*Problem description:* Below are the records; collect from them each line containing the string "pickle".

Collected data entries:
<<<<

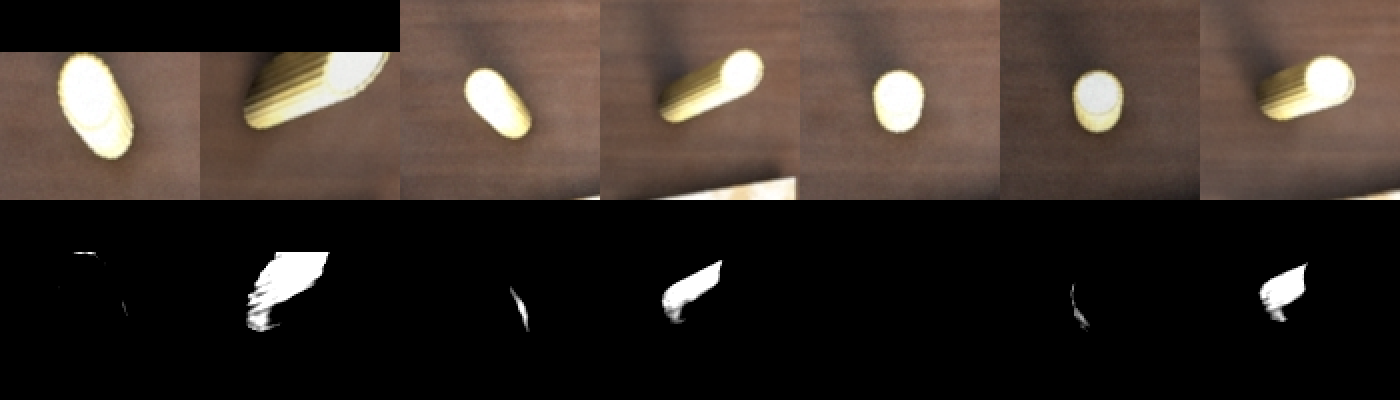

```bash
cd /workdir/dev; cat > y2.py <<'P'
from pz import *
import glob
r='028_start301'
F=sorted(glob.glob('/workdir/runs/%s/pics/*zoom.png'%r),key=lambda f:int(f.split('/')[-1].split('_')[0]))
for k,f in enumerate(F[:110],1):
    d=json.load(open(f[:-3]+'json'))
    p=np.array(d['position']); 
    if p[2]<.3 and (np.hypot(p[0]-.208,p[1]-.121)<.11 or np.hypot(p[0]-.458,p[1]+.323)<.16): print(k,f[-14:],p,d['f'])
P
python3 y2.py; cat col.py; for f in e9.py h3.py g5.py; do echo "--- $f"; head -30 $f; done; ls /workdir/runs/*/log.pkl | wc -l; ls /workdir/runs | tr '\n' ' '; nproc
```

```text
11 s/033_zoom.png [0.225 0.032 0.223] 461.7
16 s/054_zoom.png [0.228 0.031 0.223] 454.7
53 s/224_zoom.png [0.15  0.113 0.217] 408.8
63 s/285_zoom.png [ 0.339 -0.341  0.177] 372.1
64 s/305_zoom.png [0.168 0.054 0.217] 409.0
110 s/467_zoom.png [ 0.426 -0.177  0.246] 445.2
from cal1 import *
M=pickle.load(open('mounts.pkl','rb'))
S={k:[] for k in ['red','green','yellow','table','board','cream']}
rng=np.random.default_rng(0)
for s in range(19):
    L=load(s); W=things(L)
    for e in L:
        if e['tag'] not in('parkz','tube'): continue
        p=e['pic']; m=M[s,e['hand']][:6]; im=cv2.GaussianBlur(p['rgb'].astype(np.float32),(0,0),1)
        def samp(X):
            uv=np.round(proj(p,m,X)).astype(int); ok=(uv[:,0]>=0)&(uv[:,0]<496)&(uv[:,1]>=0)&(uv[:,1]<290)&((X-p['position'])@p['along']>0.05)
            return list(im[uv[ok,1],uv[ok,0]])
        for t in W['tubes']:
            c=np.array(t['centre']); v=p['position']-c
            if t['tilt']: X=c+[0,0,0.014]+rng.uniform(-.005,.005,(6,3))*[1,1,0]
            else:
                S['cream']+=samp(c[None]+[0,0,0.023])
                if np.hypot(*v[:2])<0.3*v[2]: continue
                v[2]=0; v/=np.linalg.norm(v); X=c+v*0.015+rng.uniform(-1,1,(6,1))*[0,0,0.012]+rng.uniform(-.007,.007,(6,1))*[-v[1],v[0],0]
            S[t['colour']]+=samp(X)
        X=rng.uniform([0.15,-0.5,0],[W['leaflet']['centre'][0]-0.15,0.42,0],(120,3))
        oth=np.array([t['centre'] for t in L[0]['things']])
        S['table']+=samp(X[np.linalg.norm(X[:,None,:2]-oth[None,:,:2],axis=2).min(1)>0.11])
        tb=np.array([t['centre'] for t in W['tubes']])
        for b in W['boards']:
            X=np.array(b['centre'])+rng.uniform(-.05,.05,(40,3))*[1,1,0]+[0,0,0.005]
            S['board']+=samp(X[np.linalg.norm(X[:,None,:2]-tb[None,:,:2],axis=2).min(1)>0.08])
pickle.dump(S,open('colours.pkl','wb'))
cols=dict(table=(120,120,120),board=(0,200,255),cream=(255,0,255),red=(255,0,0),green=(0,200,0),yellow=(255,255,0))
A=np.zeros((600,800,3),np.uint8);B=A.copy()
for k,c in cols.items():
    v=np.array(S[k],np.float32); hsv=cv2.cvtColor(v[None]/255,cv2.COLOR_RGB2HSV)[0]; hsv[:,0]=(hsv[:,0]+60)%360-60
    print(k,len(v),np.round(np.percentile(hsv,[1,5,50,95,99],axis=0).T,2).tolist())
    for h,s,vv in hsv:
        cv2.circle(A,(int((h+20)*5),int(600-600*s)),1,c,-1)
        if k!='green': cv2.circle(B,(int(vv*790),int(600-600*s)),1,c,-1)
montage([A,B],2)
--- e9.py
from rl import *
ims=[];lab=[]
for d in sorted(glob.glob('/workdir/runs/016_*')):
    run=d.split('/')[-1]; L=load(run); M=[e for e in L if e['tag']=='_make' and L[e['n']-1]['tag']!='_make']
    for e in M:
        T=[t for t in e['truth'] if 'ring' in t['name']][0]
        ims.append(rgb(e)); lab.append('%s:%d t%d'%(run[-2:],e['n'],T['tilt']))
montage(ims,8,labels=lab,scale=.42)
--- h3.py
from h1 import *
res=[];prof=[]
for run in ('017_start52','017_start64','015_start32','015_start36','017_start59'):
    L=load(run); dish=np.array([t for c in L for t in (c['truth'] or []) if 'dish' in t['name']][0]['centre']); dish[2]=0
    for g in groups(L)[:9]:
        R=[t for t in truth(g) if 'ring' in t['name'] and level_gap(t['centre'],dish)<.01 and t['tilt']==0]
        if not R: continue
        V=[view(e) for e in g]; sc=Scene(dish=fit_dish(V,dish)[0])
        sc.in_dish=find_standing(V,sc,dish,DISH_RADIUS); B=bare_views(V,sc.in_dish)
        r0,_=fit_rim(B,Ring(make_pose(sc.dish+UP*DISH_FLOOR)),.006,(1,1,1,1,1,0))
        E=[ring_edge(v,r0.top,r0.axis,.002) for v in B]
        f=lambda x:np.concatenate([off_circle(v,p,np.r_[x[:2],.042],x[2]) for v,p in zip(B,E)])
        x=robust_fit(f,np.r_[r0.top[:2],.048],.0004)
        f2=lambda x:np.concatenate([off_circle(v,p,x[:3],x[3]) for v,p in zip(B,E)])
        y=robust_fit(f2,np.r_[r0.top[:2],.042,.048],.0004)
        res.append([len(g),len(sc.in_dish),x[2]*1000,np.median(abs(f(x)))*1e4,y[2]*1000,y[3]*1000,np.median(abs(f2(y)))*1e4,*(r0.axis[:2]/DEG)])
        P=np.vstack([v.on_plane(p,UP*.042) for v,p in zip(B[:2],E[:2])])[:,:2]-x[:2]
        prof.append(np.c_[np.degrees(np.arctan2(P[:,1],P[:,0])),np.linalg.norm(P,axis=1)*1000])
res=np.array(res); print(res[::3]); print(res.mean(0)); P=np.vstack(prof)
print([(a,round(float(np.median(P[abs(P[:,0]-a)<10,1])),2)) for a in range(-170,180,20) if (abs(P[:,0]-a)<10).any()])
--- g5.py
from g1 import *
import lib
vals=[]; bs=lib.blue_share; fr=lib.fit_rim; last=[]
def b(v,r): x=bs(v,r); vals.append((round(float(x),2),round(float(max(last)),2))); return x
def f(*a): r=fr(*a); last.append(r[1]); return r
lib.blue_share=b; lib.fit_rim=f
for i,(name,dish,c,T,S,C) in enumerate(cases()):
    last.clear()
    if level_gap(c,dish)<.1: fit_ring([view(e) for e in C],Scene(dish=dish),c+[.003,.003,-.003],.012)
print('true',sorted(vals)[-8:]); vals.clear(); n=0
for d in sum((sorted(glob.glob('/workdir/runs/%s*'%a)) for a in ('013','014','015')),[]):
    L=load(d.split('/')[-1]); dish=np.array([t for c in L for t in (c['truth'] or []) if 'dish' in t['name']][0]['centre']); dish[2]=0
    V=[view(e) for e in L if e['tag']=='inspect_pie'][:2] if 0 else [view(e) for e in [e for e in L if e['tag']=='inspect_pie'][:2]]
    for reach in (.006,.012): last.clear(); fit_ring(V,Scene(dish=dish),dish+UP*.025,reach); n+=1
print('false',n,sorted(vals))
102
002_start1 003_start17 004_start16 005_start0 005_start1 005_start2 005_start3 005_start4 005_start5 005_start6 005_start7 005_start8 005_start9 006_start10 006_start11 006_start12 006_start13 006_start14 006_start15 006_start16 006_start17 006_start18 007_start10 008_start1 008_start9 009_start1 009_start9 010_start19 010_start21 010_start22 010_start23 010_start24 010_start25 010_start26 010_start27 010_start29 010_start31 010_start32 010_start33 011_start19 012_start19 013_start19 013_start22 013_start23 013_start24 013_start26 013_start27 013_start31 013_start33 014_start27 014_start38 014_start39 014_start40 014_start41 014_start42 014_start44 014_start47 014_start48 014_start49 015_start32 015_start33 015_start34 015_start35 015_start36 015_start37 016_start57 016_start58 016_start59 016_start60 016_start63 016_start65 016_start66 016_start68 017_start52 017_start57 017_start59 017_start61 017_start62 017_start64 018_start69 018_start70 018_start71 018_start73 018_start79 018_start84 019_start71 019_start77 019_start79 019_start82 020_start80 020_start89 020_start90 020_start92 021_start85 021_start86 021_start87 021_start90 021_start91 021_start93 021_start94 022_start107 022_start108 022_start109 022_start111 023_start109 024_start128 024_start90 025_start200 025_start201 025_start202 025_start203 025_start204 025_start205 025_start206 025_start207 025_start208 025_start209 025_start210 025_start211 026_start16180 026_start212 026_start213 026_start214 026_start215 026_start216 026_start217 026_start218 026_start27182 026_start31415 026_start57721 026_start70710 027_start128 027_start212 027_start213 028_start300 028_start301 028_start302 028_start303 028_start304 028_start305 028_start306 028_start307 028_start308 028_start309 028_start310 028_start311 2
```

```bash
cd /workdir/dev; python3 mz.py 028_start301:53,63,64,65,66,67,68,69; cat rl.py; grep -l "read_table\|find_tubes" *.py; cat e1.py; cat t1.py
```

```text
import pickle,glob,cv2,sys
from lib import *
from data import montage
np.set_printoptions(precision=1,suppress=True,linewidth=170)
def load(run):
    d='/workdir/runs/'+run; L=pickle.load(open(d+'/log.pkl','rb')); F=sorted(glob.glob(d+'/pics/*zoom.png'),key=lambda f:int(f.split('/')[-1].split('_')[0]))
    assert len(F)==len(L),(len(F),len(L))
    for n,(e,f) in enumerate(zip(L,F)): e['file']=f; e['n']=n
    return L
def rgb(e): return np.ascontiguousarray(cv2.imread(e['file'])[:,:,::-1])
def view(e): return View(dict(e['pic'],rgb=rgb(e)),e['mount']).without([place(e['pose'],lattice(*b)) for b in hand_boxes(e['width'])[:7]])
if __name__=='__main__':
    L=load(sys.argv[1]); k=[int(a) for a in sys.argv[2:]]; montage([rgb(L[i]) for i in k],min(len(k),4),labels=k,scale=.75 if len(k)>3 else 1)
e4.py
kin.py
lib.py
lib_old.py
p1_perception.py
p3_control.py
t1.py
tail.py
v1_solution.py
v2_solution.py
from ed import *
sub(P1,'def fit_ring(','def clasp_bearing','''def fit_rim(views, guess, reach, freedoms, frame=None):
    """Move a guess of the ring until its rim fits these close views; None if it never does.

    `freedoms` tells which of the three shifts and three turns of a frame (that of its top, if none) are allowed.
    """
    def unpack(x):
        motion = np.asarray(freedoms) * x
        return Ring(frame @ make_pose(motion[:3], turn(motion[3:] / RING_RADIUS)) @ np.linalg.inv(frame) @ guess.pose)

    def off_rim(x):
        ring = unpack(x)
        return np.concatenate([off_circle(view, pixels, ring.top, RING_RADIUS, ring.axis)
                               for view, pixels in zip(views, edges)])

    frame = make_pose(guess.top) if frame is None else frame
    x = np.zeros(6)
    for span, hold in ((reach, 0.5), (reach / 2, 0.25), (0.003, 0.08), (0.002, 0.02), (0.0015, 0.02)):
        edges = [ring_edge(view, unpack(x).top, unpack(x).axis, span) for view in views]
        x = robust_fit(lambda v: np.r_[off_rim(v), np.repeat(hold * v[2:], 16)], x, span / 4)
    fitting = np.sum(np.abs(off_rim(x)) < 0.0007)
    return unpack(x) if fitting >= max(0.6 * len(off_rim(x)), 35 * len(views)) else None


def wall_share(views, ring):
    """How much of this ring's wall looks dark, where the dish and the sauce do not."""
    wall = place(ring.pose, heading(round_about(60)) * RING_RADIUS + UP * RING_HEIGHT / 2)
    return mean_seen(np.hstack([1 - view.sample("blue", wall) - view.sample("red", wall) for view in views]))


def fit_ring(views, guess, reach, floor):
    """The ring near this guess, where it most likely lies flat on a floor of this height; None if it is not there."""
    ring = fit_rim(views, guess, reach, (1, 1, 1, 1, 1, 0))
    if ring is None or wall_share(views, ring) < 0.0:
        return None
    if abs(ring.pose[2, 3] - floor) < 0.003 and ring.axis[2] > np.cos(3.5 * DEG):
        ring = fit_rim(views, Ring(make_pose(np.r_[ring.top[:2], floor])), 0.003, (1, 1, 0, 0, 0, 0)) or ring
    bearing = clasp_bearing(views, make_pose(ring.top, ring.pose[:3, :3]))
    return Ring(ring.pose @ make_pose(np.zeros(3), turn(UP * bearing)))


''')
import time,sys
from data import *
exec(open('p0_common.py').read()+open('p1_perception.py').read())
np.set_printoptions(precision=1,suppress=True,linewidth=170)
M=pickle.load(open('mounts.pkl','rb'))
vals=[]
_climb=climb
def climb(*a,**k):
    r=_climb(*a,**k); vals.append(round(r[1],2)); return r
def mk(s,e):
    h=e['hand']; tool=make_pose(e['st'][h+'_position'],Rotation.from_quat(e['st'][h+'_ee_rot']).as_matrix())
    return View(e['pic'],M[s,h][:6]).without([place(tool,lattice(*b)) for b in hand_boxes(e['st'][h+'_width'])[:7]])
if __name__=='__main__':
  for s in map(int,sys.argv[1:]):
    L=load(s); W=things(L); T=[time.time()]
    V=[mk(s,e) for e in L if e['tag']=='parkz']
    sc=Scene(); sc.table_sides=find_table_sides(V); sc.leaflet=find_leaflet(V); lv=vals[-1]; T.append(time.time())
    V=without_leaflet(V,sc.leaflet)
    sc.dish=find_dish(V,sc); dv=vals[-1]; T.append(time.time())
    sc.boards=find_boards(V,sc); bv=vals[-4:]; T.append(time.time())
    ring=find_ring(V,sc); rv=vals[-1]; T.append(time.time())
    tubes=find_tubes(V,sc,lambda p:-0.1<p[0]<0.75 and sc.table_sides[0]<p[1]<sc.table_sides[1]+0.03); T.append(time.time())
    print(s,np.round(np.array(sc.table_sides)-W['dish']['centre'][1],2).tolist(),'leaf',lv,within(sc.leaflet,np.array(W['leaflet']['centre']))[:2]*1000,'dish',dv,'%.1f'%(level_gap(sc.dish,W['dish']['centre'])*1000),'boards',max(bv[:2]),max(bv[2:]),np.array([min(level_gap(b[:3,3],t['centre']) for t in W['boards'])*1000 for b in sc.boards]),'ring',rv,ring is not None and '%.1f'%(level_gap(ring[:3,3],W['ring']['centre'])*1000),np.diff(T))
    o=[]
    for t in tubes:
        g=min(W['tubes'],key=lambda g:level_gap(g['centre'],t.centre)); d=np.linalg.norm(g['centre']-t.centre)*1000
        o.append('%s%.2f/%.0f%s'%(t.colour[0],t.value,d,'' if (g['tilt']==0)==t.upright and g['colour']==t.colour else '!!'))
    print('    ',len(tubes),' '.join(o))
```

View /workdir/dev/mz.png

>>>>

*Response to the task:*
M=pickle.load(open('mounts.pkl','rb'))
pickle.dump(S,open('colours.pkl','wb'))
import pickle,glob,cv2,sys
    d='/workdir/runs/'+run; L=pickle.load(open(d+'/log.pkl','rb')); F=sorted(glob.glob(d+'/pics/*zoom.png'),key=lambda f:int(f.split('/')[-1].split('_')[0]))
M=pickle.load(open('mounts.pkl','rb'))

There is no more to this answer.